1. Notwithstanding anything in the Agreement to the contrary, from the Closing until the expiration of one (1) year after the conclusion of the Collection Period (the “Usage Period”), Company shall grant Lincare access to the following computer programs for the purpose of collecting or otherwise managing amounts equal to the Receivables: CPR+ and Encore. Company agrees that, during the Usage Period or until such time as Lincare advises Company Lincare no longer requires access to the CPR+ program (or any certain features of said license), whichever occurs first, Company shall maintain its existing license for the use of CPR+ through the payment of all applicable licensing fees; provided, however, Lincare agrees that it will promptly reimburse Company for any such CPR+ licensing fees paid by Company during the Usage Period or until such time as Lincare advises Company Lincare no longer requires access to the CPR+ program (or any certain features of said license), whichever occurs first.

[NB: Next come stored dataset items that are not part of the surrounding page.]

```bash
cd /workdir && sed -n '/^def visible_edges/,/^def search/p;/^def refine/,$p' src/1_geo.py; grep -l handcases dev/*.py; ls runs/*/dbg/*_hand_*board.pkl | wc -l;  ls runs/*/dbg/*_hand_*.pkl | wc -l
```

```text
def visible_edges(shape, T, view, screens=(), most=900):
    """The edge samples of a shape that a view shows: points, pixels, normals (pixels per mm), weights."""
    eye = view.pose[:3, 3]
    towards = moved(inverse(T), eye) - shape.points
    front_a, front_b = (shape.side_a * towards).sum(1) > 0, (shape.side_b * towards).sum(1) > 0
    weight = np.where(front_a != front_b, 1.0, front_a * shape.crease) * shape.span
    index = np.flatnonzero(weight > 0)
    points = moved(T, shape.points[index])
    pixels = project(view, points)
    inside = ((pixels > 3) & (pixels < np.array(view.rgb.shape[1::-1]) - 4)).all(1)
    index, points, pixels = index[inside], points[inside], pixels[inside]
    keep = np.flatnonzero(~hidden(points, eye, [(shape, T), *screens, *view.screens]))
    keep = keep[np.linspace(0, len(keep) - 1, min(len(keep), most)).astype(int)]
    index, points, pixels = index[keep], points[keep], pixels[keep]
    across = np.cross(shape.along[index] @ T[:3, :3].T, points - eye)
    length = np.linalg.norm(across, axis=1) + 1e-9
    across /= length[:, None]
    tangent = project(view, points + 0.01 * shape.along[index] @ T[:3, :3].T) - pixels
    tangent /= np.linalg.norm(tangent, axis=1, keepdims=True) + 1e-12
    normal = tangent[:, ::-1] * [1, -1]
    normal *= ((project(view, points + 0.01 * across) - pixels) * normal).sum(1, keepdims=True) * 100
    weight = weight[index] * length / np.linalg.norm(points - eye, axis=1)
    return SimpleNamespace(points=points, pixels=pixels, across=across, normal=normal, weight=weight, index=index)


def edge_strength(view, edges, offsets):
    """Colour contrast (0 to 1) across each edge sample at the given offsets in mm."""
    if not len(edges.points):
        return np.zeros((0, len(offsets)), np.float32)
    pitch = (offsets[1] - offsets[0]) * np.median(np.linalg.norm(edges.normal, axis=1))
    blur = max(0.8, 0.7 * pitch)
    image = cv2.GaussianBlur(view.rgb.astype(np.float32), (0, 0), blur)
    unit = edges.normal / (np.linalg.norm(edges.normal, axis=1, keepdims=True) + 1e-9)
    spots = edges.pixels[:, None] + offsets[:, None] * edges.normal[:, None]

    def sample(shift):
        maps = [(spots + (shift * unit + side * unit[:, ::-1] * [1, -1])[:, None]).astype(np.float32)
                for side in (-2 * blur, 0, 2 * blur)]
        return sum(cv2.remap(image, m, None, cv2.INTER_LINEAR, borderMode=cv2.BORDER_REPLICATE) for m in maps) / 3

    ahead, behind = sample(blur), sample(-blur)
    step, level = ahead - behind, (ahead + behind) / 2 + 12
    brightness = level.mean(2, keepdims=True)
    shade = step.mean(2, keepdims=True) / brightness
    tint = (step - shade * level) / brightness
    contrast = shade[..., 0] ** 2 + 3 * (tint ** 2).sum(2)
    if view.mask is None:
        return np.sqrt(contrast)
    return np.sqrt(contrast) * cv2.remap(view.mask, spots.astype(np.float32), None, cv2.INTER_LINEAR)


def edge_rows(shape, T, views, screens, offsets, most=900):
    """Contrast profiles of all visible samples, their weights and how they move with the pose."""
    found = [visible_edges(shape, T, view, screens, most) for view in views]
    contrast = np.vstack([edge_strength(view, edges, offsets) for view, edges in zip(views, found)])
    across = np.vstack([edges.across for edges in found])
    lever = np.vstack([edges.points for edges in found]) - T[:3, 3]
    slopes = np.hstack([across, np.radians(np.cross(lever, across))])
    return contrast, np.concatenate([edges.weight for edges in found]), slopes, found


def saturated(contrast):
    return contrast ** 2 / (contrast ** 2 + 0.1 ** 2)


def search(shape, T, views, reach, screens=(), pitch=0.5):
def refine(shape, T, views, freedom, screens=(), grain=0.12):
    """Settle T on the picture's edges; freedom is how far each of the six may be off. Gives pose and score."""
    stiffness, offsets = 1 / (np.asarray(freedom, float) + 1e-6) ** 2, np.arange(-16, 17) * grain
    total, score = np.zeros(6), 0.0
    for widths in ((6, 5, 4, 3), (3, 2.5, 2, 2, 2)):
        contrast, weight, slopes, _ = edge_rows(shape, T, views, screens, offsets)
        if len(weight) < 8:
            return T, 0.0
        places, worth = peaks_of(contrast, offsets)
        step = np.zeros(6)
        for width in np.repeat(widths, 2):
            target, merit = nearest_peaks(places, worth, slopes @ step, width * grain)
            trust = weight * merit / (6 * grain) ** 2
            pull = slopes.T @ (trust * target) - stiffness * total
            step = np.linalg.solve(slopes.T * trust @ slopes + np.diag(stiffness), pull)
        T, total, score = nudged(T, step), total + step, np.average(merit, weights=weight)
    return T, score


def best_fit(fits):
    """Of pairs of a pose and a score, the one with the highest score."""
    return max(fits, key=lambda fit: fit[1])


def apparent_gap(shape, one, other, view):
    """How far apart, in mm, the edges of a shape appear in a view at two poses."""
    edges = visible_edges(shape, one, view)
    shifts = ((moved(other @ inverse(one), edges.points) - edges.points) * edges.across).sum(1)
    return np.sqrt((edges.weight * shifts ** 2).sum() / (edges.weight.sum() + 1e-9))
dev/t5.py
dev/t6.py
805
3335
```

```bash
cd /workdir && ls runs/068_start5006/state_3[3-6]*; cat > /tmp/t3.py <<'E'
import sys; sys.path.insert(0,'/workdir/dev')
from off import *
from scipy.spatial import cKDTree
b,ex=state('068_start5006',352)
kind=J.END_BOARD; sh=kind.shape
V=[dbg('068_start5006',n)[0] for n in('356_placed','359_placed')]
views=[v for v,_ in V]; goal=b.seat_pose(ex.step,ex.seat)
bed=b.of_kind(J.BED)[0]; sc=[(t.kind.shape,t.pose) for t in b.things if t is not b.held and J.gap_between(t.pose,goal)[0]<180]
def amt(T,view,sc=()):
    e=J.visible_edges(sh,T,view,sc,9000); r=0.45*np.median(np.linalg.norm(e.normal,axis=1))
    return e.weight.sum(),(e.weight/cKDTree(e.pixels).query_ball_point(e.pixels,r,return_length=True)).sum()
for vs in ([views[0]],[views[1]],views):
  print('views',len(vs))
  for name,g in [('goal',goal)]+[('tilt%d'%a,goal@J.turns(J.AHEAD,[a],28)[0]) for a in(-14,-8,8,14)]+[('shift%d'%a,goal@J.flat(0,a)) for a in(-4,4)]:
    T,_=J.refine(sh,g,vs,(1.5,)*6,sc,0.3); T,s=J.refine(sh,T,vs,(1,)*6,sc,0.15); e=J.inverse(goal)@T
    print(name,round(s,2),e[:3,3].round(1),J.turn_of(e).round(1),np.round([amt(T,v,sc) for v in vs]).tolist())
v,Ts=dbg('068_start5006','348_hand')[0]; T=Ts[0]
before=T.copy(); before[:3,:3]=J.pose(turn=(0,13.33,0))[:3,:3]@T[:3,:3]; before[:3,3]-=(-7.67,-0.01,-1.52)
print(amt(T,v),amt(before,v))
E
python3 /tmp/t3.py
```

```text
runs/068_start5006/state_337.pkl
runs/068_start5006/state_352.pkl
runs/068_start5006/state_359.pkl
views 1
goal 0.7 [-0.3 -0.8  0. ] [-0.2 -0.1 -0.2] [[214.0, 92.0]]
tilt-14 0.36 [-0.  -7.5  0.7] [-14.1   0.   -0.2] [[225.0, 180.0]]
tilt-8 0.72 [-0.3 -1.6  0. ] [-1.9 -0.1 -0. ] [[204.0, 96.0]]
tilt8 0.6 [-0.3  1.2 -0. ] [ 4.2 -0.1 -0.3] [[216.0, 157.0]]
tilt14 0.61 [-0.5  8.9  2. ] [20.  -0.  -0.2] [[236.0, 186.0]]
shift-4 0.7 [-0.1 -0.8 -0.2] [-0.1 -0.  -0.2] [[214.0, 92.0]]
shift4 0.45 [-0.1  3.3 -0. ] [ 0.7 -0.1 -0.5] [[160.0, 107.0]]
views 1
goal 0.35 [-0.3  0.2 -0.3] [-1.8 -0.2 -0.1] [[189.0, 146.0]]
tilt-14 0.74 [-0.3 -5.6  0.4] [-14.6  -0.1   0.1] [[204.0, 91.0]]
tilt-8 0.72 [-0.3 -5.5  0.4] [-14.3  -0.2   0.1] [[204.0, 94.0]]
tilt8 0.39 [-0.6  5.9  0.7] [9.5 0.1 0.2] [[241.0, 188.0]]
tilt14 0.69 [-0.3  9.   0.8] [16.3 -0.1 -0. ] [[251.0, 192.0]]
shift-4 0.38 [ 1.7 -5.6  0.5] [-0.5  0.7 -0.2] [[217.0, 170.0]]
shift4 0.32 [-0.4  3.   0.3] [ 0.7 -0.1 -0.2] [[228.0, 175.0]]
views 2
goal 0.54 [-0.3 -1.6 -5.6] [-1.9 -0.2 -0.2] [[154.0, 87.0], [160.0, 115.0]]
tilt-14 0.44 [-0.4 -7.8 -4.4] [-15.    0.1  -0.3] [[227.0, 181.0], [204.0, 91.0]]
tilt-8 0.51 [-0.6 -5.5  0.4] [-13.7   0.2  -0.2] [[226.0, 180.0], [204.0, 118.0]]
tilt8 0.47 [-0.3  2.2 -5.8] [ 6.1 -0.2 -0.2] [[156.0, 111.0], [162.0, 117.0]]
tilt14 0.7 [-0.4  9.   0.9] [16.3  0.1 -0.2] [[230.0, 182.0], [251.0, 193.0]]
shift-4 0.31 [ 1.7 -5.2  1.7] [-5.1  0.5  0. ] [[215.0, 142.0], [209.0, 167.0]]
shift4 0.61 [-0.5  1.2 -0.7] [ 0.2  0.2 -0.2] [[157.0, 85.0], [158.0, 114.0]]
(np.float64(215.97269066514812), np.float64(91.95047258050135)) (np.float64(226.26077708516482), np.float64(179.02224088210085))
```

2. Without limiting the scope of Company’s representations and warranties in the Agreement, Company represents and warrants that, no later than its next regularly scheduled payroll cycle after the Closing Date, Company shall pay to the terminated employees of the Business who are hired by Lincare any wages, benefits, bonuses or any other amount arising from employment with the Company.
3. For the entire calendar month in which the Closing Date occurs, Company agrees to maintain health coverage on those employees terminated by Company and hired by Lincare in and around the time of the Closing Date. Lincare agrees to reimburse Company for any fees associated with such coverage during such calendar month from and after the Closing Date.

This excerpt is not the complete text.